Les relations entre les deux voisins communistes se sont détériorées après l’installation en mai par Pékin d’une plateforme pétrolière dans des eaux disputées en mer de Chine méridionale, qui a provoqué au Vietnam les émeutes anti-chinoises les plus violentes depuis des décennies.
Et si la plateforme a depuis été déplacée, les touristes chinois ne sont pas revenus.
« Ca n’est jamais allé aussi mal (…). L’agence pour laquelle je travaille n’a presque plus de clients, plus de travail », commente Son à l’AFP, qui a vu son salaire réduit des deux tiers.
« Nous nous concentrons sur les voyageurs individuels, pas les groupes, et 100% d’entre eux ont annulé (…). Je n’ai plus rien à faire », se lamente-t-il, envisageant de changer de métier.
Lors des émeutes de mai, des entreprises étrangères, principalement taïwanaises et sud-coréennes, avaient été prises pour cible. Et quatre Chinois avaient été tués selon Pékin, qui avait évacué des milliers de ses ressortissants et mis en garde ceux voulant se rendre au Vietnam.
Si cela semblait raisonnable à ce moment-là, maintenir l’alerte aux voyageurs alors que le danger est passé relève d’une décision politique, estime Jonathan London, de la City University de Hong Kong.
« Cela me rappelle l’une des campagnes de Pékin pour réduire le tourisme chinois aux Philippines », poursuit-il, en référence à un épisode de 2012 lié au contentieux territorial entre les deux pays autour de l’atoll Scarborough, en mer de Chine méridionale.
Pékin avait alors mis en garde ses citoyens contre la sécurité aux Philippines, provoquant des annulations en masse.
La Chine revendique sa souveraineté sur la quasi-totalité de la mer de Chine méridionale, traversée par d’importantes routes maritimes et potentiellement riche en ressources gazières et halieutiques.

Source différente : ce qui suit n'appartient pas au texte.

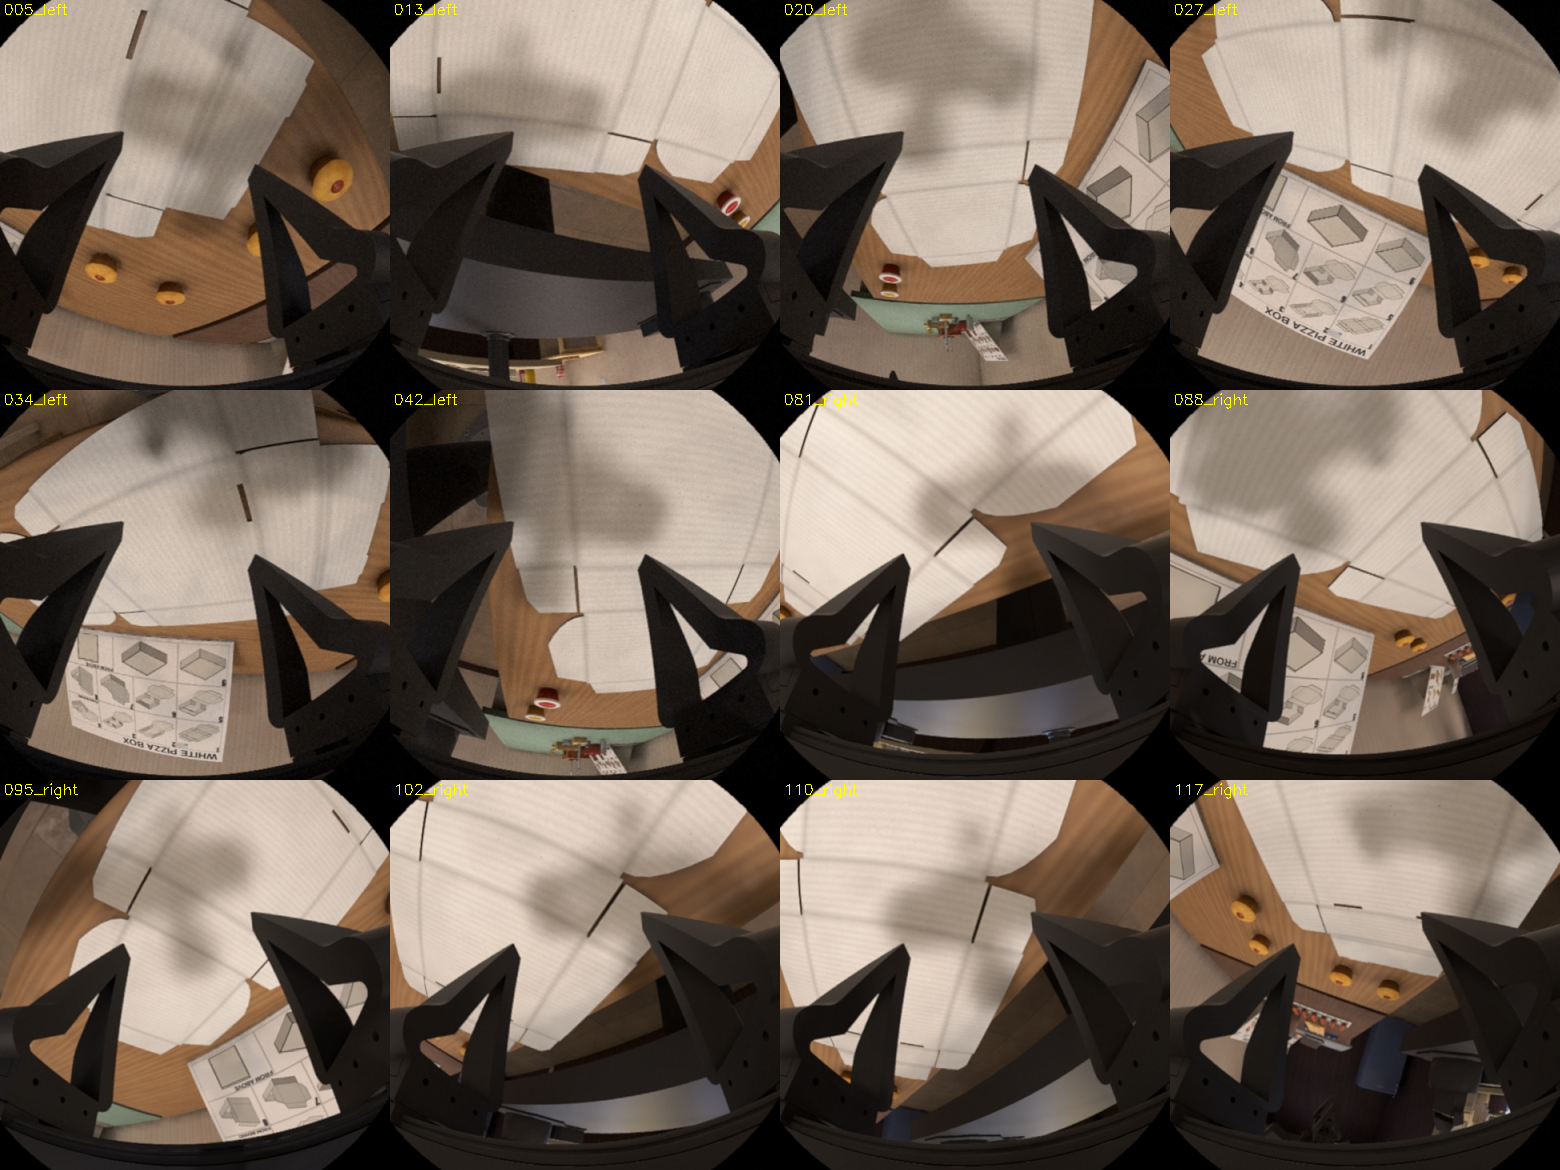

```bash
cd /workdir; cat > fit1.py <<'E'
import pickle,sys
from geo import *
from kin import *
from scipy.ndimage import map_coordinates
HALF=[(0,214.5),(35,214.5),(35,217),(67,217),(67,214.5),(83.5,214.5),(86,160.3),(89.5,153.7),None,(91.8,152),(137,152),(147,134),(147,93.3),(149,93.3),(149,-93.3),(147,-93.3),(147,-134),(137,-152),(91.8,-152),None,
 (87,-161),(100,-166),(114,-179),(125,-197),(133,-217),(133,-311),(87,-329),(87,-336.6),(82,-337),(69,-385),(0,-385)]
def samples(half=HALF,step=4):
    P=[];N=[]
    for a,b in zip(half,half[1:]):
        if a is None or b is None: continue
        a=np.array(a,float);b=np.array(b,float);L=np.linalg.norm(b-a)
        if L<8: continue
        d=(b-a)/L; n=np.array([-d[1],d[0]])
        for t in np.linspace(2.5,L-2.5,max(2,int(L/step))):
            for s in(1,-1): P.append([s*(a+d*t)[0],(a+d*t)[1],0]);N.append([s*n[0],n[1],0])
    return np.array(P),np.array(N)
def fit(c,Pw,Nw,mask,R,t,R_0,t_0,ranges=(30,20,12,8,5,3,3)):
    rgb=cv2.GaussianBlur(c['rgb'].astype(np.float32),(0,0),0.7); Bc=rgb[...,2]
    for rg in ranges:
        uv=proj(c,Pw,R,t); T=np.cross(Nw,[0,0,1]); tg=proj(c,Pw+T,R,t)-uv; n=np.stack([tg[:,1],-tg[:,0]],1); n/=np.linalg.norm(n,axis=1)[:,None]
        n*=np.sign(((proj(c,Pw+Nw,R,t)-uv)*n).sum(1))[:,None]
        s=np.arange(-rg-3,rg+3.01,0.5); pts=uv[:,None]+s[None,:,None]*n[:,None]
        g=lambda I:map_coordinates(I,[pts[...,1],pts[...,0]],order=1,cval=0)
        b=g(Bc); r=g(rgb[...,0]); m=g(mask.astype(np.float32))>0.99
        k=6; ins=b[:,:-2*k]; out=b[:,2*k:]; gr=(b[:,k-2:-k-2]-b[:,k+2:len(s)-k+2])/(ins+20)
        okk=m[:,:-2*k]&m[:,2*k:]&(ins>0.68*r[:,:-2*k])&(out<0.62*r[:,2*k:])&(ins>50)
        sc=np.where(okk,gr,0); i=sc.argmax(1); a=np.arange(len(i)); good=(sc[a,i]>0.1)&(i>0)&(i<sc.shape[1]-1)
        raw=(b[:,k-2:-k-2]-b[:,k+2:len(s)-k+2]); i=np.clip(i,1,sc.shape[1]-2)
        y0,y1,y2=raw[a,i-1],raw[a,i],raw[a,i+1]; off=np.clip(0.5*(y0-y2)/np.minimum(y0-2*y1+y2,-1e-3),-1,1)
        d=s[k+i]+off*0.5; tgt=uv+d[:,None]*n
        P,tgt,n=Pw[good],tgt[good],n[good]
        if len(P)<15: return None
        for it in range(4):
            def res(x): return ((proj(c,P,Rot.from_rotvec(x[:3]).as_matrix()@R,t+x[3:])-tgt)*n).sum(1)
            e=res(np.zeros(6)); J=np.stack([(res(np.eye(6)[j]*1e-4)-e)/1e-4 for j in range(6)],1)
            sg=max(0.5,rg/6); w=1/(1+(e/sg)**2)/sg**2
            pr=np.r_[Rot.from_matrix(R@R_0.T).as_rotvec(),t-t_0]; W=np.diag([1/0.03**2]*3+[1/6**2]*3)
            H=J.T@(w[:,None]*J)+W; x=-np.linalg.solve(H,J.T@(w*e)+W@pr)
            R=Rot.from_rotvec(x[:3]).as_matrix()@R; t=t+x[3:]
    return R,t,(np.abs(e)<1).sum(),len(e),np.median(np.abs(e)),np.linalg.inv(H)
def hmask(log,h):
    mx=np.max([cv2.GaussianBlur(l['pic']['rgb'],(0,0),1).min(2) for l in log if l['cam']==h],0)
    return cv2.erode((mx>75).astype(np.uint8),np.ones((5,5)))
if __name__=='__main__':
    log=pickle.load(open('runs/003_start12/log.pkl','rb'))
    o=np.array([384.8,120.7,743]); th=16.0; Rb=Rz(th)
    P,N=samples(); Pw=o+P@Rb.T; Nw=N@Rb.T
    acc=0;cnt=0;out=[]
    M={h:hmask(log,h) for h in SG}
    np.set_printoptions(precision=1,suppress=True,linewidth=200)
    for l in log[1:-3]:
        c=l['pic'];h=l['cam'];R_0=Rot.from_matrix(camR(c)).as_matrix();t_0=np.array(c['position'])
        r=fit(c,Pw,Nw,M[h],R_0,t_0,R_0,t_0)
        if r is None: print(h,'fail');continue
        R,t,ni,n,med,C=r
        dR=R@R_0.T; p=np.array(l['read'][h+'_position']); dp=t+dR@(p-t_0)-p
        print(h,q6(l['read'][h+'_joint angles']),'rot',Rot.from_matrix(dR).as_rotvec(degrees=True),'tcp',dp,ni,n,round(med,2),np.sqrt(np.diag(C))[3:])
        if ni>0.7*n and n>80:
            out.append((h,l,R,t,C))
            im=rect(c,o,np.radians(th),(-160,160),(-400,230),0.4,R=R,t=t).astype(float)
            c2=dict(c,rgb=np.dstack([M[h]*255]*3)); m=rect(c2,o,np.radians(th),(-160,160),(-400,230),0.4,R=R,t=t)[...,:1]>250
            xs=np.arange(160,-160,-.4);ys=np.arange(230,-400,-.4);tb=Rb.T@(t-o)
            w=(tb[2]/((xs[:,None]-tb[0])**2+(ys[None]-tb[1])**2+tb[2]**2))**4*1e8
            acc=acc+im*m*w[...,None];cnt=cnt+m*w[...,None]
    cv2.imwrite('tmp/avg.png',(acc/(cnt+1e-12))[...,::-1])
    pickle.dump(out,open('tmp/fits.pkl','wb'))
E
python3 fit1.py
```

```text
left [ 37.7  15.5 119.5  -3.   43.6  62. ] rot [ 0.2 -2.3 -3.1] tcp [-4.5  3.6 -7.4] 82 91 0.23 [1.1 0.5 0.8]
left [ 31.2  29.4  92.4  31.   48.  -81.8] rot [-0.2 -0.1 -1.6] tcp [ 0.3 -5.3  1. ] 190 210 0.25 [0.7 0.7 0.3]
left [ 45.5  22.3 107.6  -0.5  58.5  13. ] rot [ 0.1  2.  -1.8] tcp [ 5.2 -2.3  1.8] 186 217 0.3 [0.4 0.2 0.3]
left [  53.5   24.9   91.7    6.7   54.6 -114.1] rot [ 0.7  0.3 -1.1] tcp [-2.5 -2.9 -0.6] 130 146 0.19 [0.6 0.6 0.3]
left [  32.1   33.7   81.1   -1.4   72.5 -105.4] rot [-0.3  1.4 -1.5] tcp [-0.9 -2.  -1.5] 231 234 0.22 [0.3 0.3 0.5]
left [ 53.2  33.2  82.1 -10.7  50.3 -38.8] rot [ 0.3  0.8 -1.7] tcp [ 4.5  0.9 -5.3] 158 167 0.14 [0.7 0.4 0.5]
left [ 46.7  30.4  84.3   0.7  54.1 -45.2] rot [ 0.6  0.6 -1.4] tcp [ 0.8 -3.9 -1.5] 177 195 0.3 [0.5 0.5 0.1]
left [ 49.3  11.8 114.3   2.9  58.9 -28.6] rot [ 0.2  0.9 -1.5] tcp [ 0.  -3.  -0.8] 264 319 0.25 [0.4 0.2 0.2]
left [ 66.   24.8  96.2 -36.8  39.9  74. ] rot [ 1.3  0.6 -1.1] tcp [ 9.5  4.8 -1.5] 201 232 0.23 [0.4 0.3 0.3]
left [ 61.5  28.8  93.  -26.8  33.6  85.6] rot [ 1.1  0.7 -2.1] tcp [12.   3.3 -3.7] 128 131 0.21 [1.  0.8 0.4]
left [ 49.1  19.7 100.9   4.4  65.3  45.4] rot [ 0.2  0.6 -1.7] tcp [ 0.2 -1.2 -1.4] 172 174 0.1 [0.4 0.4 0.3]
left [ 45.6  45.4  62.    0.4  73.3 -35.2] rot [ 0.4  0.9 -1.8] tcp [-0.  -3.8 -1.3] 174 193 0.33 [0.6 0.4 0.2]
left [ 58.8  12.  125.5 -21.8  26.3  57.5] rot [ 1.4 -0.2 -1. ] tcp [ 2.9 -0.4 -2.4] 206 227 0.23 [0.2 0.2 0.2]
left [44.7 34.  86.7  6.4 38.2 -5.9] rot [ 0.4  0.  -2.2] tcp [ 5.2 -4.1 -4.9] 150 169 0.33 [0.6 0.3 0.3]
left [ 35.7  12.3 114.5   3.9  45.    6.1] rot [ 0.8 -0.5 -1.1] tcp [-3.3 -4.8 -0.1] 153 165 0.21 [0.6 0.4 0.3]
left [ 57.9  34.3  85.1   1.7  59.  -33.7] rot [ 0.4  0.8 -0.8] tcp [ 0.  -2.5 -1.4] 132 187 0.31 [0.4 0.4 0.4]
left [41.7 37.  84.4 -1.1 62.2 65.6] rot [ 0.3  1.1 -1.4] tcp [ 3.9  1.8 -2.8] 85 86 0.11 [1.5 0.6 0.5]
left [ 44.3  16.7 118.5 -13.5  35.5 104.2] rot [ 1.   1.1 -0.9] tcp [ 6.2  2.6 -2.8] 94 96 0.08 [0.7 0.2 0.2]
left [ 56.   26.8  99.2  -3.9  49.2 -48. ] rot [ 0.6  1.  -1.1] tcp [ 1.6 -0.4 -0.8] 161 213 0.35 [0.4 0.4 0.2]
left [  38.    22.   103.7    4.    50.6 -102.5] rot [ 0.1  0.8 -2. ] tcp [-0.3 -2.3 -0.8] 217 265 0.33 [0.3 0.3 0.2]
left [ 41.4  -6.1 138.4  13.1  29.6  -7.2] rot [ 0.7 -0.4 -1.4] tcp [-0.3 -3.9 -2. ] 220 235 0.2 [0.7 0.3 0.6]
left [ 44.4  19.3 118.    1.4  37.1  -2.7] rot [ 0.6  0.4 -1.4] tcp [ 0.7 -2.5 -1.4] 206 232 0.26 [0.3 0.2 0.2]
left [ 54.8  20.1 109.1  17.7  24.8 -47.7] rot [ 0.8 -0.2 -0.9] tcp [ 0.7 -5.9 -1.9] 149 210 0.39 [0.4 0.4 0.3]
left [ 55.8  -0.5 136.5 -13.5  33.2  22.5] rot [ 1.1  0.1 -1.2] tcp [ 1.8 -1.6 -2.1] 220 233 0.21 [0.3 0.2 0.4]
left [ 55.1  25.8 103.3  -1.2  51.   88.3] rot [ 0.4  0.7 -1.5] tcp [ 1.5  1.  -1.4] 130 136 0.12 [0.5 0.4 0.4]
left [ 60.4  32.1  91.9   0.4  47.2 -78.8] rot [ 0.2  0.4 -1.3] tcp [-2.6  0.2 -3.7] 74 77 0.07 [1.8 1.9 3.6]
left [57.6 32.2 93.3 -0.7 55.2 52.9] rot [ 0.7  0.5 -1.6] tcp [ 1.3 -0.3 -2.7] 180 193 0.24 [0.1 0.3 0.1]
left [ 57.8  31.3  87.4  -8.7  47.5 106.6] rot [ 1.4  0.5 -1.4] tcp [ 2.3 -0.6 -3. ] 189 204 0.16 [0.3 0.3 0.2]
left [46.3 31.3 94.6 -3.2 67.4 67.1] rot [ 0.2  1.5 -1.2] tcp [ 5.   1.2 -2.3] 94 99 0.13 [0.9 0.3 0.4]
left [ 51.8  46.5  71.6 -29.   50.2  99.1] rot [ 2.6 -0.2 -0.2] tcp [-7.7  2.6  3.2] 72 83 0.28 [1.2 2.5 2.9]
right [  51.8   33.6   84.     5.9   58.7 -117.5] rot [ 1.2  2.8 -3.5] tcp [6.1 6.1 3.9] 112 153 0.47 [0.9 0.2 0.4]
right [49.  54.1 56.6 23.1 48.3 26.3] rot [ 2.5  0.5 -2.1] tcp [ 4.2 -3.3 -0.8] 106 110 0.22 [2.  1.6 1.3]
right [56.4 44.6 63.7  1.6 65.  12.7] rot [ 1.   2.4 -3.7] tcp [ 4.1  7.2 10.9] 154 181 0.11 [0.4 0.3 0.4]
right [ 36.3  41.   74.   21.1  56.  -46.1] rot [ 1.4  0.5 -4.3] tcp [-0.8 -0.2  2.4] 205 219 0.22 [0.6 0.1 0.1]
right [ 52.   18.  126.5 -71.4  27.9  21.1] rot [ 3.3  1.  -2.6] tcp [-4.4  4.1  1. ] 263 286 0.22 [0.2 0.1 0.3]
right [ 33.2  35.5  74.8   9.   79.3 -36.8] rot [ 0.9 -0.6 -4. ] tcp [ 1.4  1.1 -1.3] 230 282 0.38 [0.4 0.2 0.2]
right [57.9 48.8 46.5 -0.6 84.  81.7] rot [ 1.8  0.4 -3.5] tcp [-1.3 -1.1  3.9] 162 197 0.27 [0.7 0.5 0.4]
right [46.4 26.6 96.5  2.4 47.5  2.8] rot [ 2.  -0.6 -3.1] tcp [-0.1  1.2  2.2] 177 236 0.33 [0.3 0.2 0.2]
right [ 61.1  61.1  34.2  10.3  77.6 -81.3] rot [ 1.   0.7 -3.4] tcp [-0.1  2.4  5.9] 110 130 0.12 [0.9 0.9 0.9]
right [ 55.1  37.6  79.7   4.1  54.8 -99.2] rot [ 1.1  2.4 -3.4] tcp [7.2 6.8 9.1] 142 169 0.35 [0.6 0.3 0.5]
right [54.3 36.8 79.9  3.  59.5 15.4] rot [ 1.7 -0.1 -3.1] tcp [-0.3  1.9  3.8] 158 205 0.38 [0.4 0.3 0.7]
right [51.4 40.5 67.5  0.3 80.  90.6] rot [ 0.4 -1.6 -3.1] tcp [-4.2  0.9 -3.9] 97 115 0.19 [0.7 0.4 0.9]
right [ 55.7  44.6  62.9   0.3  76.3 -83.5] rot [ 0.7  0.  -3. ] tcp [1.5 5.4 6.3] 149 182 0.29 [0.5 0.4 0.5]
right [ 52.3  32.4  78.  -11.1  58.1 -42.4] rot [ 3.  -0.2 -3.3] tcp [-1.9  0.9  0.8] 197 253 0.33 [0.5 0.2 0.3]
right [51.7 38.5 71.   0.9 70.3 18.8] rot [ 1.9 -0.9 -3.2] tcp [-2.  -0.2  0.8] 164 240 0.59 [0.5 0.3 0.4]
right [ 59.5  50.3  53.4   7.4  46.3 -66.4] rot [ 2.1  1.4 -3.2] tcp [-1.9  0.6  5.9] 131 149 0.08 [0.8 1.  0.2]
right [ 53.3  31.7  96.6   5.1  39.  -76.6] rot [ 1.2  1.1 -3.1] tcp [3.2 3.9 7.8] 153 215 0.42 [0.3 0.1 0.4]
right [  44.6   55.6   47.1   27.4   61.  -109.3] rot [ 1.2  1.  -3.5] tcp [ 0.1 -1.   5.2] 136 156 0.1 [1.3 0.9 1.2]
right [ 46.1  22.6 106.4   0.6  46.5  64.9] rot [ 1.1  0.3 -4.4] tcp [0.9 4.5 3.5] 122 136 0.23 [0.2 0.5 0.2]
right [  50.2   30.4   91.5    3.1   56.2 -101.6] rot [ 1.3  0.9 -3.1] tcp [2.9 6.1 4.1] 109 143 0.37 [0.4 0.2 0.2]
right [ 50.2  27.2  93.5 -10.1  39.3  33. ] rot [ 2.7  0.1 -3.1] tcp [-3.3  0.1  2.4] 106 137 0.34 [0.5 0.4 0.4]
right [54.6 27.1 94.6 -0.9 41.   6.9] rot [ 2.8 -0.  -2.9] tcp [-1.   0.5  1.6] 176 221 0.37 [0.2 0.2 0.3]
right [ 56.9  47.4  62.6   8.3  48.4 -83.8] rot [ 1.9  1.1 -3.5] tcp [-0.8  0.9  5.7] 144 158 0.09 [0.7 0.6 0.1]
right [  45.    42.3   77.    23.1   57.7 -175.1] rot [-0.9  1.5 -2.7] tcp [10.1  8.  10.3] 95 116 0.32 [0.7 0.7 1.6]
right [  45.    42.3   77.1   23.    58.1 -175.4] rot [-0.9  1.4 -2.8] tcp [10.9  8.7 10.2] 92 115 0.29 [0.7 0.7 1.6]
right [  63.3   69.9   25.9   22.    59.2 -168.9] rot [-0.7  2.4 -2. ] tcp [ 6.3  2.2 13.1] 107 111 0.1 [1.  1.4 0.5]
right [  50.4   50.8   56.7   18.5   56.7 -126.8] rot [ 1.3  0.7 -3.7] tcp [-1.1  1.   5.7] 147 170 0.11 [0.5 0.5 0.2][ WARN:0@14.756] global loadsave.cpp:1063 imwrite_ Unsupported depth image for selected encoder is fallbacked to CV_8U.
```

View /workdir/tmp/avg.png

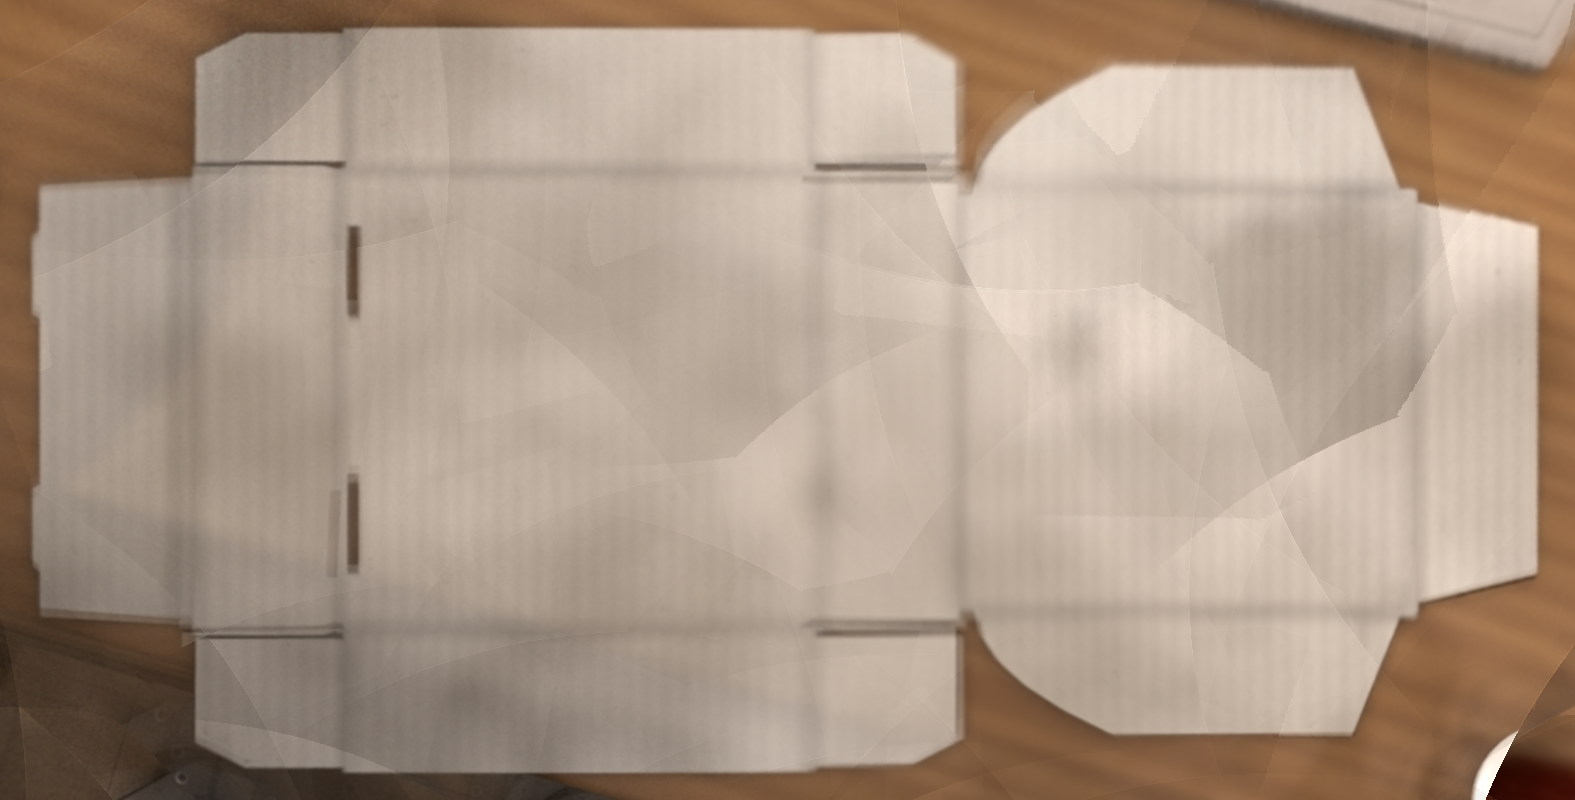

Elle y a des différends territoriaux avec Brunei, la Malaisie, les Philippines et le Vietnam.
– Impact économique –
En juin, les arrivées de touristes chinois (environ 136.700) au Vietnam ont baissé de près de 30% par rapport à mai (194.000), qui avait déjà enregistré une diminution par rapport à avril (216.600), selon les chiffres officiels.
Hanoï va toutefois contiuner à faire campagne en Chine pour prouver que « le Vietnam est une destination sûre », insiste Nguyen Manh Cuong, du Département du tourisme.
Le secteur est en effet très important pour l’économie vietnamienne, ayant représenté près de 6% du PIB en 2013.
Et les Chinois sont de loin les premiers visiteurs, avec plus de 1,1 million jusqu’ici en 2014 malgré la baisse, devant la Corée du sud (plus de 400.000).
Ils ne sont toutefois pas ceux qui restent le plus longtemps, avec une moyenne de cinq jours contre presque le double pour les Européens ou les Américains qui dépensent également beaucoup plus que les Chinois, selon des chiffres officiels.
La chute du nombre de visiteurs est compréhensible, parce que Pékin utilise le tourisme comme une forme de diplomatie, selon Tony Tse, de l’Université polytechnique de Hong Kong.
Dissuader les touristes « agit comme une punition », écrivait-il dans un article de 2013.
« Et la Chine est suffisamment puissante pour exercer ce genre de sanction », ajoutait-il, évoquant notamment le cas des Philippines mais aussi du Japon, dont le tourisme avait été touché en 2012 en raison de la dispute autour des îles Diaoyu (Senkaku pour les Japonais).
Les touristes vietnamiens ont de leur côté aussi annulé en nombre des voyages en Chine, même si Hanoï n’a pas publié de mise en garde à ses ressortissants, selon un agent de voyage.
« Les Vietnamiens aiment aller en Chine (…) mais maintenant ils annulent pour montrer leur patriotisme », commente-t-il, sous couvert de l’anonymat.
Tran Thi Lan, enseignante de 54 ans, était ainsi « très excitée » par un séjour en Chine réservé pour cet été, mais elle a décidé d’annuler, raconte-t-elle à l’AFP.
« Le comportement du gouvernement chinois est inacceptable (…) Nous ne voulons pas passer nos vacances dans un pays qui envahit nos eaux territoriales ».